Чьи-то руки слегка дернули одеяло, извлекли истончившийся и хрупко-раскаленный градусник из путаницы моих сбившихся зимних фуфаек. «Тридцать восемь с половиной» - сказали надо мной деловитые голоса. Мне дали меловую горькую таблетку и оставили одну.
Поначалу новая, тюремная жизнь была для меня скопищем лиц, палат, коридоров, лестниц и снега. Но постепенно в этом черно-белом мелькании начали проступать контуры четырехэтажного здания, именуемого санаторием, двор с елями в заскорузлом снегу и серая дощатая сараюшка посредине двора, где жила достопримечательная санаторская обезьяна. Это бедное, облезлое существо целый день проводило на горячей батарее, привязанное за ошейник веревкой, дрожа от озноба. Жалко его было так зашкаливающе, что через какое-то время жалость эта попросту переставала ощущаться – потому что чем-то обезьяна была похожа на меня, и мне не хотелось мучиться вдвойне – за себя и за нее. Да и кроме того, все в этом месте воспринималось как некая раз навсегда упроченная данность: если обезьяна на веревке сидит посреди снегов и елок, значит – это от начала мира так, и ничего поделать нельзя.  
Помимо этого, в санатории обнаружились во всей непреклонности яви: столовая с красными стульями, куда меня и других детей привели в первый день; неподалеку от столовой - огромный поднос с доступными черными сухарями; класс, куда мы каждое утро ходили заниматься диктантами и математикой, и учительница Екатерина Федоровна с ясными серыми глазами и челкой.
Когда в сумерки нас строем водили гулять, я все время оглядывалась на высотные дома, торчавшие из-за лилово-серого леса – мне же говорили, что всего двадцать минут на электричке… Значит, это уже Москва! Совсем близко… И я представляла, как, задыхаясь, отбегаю в сторону, прячусь за куст, а потом они все уходят, меня не заметив, а я выскакиваю из веток и бегу, бегу, подпрыгивая, утопая по колено в сухом, наждачном снегу - по полю к тем домам… А там ведь – Москва, и мой дом, где мама, конечно же, плачет у окна, глядя на дальние огни, – вспоминает обо мне, и носовой платок у нее мокрый – от слез. Ведь не только я плачу, мы плачем надо мной – вместе… Она стоит в своей белой вязаной с пухом шапочке и думает, как я там, в этой январской черноте, одна… А тут вдруг дверь распахивается – вся, настежь, как глаза, и вбегаю - я! 
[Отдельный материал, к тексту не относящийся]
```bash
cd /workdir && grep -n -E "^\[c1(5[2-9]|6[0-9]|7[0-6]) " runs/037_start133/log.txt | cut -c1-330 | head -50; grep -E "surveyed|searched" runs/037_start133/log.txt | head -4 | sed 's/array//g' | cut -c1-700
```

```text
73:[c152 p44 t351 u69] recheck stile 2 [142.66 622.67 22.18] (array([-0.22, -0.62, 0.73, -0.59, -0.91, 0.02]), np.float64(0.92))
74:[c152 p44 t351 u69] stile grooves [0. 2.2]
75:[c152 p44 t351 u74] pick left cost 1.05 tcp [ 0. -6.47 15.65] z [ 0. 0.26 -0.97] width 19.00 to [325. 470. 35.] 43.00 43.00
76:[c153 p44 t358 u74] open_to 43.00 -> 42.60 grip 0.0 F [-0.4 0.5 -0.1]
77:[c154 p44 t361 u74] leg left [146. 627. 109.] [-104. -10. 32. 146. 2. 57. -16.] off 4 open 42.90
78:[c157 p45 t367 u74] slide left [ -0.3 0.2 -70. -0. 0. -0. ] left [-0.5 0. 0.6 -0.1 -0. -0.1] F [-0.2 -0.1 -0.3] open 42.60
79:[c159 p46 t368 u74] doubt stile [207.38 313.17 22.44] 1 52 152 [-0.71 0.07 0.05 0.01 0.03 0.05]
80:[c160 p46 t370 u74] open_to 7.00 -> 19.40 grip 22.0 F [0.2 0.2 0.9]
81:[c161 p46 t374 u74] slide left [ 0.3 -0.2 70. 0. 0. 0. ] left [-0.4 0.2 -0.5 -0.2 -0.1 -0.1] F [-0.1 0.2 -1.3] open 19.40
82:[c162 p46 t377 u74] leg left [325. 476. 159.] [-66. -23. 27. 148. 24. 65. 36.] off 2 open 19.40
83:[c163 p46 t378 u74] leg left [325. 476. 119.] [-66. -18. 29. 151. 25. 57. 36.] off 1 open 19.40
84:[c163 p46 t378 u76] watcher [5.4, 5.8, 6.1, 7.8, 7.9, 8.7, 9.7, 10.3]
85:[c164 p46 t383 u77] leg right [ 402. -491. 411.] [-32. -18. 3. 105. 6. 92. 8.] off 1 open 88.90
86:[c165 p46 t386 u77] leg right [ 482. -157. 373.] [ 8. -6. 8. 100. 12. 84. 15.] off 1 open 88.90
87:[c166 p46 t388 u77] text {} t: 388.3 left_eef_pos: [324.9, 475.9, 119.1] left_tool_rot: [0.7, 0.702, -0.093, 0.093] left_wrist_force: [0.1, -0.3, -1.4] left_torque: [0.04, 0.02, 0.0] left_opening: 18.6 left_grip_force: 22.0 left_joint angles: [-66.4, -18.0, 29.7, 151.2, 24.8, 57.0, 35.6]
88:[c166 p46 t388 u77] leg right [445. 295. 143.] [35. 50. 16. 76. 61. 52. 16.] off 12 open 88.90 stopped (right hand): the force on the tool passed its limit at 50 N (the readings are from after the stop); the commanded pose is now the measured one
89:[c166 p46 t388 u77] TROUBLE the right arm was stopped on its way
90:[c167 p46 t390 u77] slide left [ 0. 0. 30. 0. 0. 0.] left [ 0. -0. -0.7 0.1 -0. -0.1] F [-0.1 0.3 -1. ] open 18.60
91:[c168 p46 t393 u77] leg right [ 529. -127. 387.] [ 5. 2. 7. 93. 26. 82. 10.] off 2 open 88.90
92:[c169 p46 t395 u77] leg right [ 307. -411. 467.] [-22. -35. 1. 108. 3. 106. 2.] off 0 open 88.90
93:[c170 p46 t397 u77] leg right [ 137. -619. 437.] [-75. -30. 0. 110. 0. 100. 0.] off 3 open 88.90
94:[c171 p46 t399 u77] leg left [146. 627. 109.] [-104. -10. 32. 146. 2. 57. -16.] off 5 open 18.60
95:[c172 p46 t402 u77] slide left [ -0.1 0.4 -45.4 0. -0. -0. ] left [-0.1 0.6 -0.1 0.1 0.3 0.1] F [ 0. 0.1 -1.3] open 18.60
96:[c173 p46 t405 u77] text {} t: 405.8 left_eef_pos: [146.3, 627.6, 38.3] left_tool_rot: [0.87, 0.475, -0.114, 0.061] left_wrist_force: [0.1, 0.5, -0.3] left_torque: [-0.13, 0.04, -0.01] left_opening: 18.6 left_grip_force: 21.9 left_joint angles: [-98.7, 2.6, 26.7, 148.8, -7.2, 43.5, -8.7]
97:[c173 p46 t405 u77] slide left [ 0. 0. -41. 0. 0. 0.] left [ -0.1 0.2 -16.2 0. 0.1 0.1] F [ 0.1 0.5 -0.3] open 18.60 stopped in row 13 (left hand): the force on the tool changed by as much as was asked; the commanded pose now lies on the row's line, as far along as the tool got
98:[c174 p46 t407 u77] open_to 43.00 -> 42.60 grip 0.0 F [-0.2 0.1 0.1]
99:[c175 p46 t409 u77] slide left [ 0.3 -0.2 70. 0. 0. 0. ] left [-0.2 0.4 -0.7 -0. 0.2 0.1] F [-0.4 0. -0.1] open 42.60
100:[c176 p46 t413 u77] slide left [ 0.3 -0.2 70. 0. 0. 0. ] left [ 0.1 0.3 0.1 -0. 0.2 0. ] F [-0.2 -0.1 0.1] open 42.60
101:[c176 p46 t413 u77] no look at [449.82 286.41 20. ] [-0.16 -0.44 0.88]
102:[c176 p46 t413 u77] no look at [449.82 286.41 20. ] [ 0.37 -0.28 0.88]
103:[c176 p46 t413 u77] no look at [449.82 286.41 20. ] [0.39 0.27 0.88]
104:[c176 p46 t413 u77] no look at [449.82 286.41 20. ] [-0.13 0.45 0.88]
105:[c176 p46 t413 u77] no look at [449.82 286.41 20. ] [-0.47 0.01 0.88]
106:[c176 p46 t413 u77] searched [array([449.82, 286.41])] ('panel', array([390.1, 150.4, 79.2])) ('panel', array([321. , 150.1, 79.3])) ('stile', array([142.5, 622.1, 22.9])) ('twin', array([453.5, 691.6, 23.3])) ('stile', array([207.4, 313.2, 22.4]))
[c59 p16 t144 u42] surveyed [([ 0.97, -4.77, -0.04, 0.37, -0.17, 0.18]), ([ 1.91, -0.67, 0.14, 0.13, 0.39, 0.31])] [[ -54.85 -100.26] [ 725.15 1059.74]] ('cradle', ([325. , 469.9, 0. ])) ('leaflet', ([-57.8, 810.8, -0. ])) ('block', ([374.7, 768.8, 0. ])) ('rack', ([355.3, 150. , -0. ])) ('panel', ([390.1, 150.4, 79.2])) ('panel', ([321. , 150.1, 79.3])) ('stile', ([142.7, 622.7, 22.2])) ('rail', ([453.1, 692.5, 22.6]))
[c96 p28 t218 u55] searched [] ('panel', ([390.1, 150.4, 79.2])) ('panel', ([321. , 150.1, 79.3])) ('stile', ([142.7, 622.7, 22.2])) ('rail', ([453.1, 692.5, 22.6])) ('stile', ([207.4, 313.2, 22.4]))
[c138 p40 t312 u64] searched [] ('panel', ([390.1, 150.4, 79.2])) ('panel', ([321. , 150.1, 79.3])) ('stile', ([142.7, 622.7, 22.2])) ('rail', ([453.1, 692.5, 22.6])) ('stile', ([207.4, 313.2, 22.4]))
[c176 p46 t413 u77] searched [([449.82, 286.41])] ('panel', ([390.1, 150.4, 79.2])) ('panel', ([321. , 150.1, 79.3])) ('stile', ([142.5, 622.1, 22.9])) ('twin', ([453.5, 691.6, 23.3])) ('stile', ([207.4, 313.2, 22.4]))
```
И мы будем снова вместе с братом Алешей, и мне не надо уже будет писать ему письма «по-игрушечному» - от имени Воланда, графа-Монтекристо и понаморянных героев, потому что вместо этих писаний мы будем ЖИТЬ в этой игре!
Ведь три месяца в санатории – это ужасно много… Это не-жизнь, потому что в ней есть огромное больное место, и это место – я. Чуть подумаешь, и уже – очень больно. Чуть дотронешься – и плачешь…
Самое изумительное во всем этом было то, что пришлось тут же на месте эту не-жизнь переделывать в жизнь: привыкать к лицам детей, разговаривать с воспитательницами и медсестрами, есть казенную, почти всегда одинаковую еду и прогревать нос и рот в кабинете физиотерапии, где пахло песочными часами и спрятанным в аппараты солнцем. 
Постепенно выяснилось, что воспитательница Тамара Григорьевна, та самая, грузная, с лимонными волосами, на самом деле довольно добродушная и смешливая, хоть и любит прикрикнуть. Что Екатерина Федоровна, моя новая учительница, никогда-никогда не орет на людей, как учителя в Москве.